Studio album by Carmen Consoli
- Released: 22 February 2000
- Length: 68:48
- Label: Cyclope; Polydor;
- Producer: Francesco Virlinzi

Carmen Consoli chronology
| Mediamente isterica (1998) | Stato di necessità (2000) | L'anfiteatro e la bambina impertinente (2001) |

= Stato di necessità =

Stato di necessità (lit. 'State of necessity') is the fourth studio album of Italian singer-songwriter Carmen Consoli, released in 2000. The album followed the Consoli's participation in the Sanremo Music Festival 2000 with the song "In bianco e nero", and marked a significant change of style, with a softer and more acoustic sound.

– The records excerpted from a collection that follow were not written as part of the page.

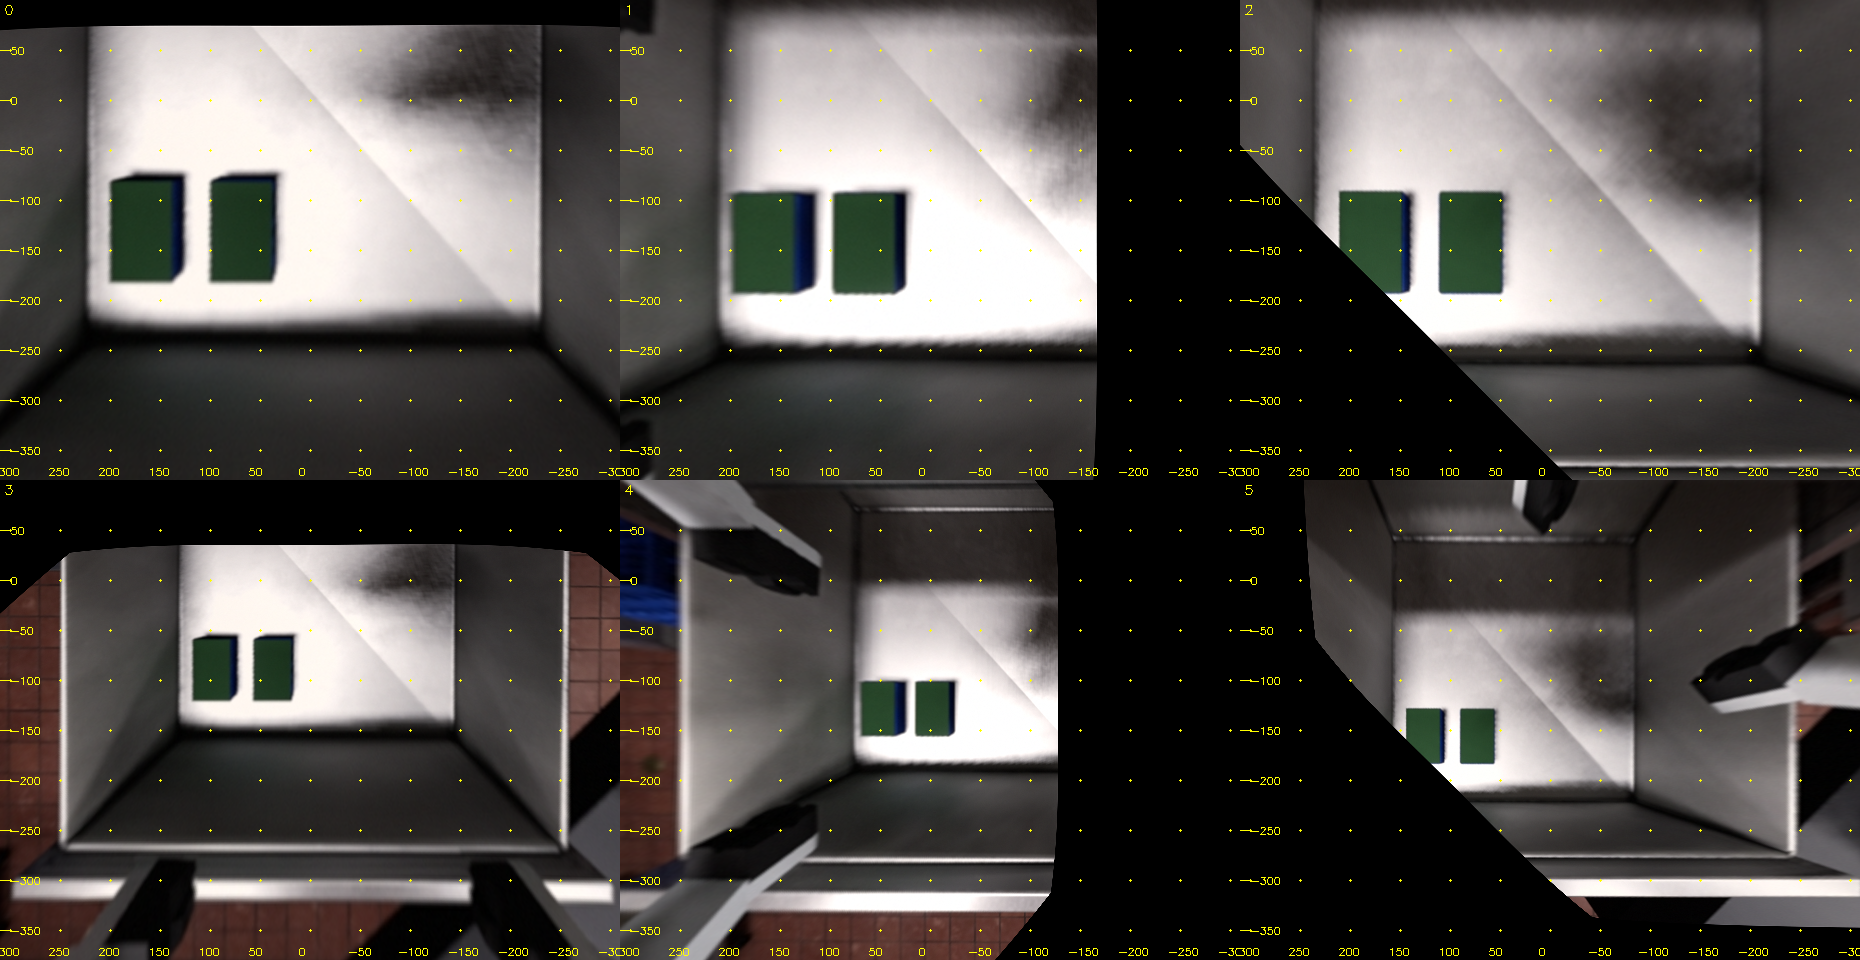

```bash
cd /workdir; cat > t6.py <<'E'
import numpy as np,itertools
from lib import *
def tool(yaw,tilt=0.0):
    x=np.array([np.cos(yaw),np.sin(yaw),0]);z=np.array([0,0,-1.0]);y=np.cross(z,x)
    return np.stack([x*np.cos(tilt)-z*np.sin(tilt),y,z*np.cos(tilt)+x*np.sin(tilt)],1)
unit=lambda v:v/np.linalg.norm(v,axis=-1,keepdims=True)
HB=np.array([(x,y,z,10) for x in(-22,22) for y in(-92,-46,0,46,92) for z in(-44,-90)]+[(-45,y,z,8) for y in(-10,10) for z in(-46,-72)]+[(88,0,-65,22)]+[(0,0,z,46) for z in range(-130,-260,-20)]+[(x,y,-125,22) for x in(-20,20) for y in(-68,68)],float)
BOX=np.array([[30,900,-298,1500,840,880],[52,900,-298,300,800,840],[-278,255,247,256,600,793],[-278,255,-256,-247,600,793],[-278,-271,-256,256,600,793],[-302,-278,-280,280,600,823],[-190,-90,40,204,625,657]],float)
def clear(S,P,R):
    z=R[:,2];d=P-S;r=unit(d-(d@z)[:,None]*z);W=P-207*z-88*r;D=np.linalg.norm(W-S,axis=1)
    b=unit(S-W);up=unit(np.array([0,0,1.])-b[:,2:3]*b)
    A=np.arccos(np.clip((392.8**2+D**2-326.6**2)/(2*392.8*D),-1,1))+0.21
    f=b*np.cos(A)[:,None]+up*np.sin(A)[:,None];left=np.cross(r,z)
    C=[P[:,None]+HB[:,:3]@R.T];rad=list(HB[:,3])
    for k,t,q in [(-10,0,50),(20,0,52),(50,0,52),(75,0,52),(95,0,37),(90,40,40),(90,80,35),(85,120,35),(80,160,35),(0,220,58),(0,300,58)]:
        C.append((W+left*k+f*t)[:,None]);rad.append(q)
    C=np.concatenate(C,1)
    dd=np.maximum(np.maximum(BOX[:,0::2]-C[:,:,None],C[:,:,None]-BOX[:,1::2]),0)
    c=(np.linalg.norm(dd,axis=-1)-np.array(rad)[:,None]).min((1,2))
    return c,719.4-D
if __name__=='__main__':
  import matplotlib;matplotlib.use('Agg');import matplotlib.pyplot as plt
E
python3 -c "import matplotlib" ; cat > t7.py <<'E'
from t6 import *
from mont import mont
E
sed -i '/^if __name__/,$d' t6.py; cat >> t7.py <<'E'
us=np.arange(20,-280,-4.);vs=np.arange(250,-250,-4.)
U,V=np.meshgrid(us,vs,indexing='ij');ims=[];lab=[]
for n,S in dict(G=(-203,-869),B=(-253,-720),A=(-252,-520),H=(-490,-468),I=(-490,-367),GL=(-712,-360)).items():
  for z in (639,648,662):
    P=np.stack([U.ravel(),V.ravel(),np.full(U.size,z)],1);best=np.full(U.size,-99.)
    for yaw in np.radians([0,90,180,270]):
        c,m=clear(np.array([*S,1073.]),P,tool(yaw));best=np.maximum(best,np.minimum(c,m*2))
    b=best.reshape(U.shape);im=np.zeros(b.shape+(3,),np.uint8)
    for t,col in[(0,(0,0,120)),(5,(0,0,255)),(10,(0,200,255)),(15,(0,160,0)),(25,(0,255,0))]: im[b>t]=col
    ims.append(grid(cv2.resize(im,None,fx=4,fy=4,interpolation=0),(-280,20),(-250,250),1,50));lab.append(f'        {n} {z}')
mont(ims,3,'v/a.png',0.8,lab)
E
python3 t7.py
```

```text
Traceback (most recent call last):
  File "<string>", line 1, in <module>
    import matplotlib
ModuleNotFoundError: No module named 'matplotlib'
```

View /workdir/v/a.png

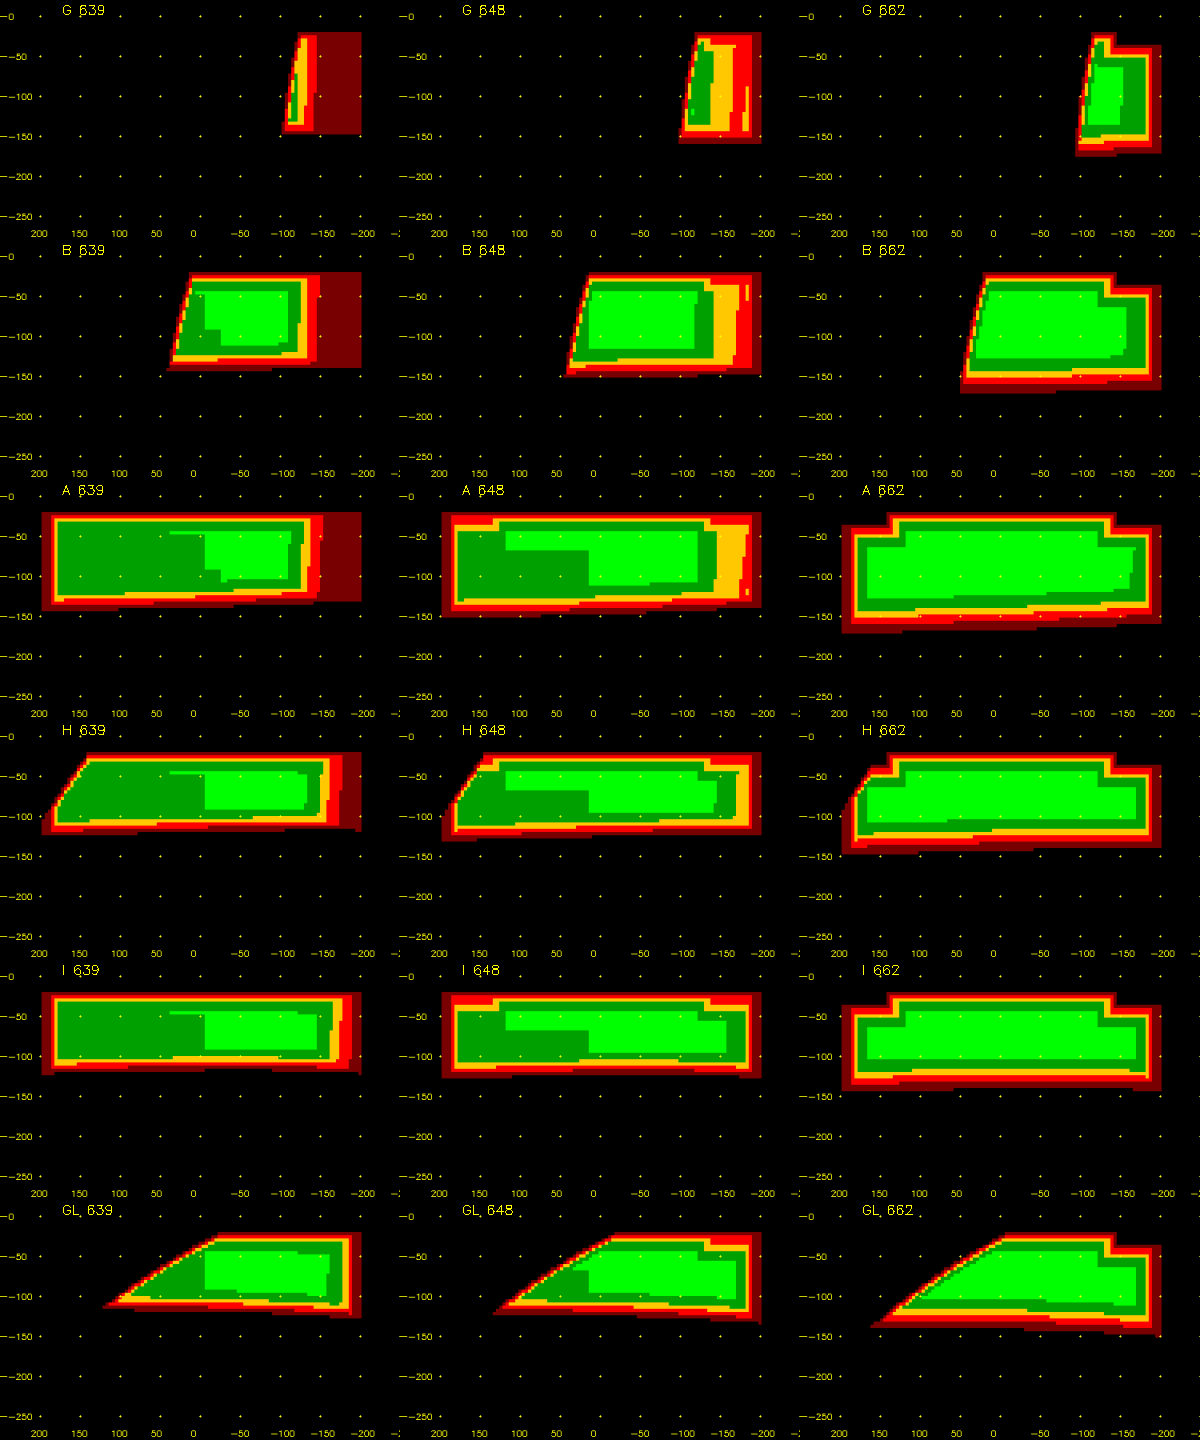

The title refers to Consoli's determination to embark on a new artistic phase of her career, and the song "Orfeo" is considered its manifesto. The album was recorded at the Waterbird Studio in Catania. It was the most successful album of Consoli, selling over 300,000 copies. A "Stato di necessità Tour" with over fifty dates followed the release of the album.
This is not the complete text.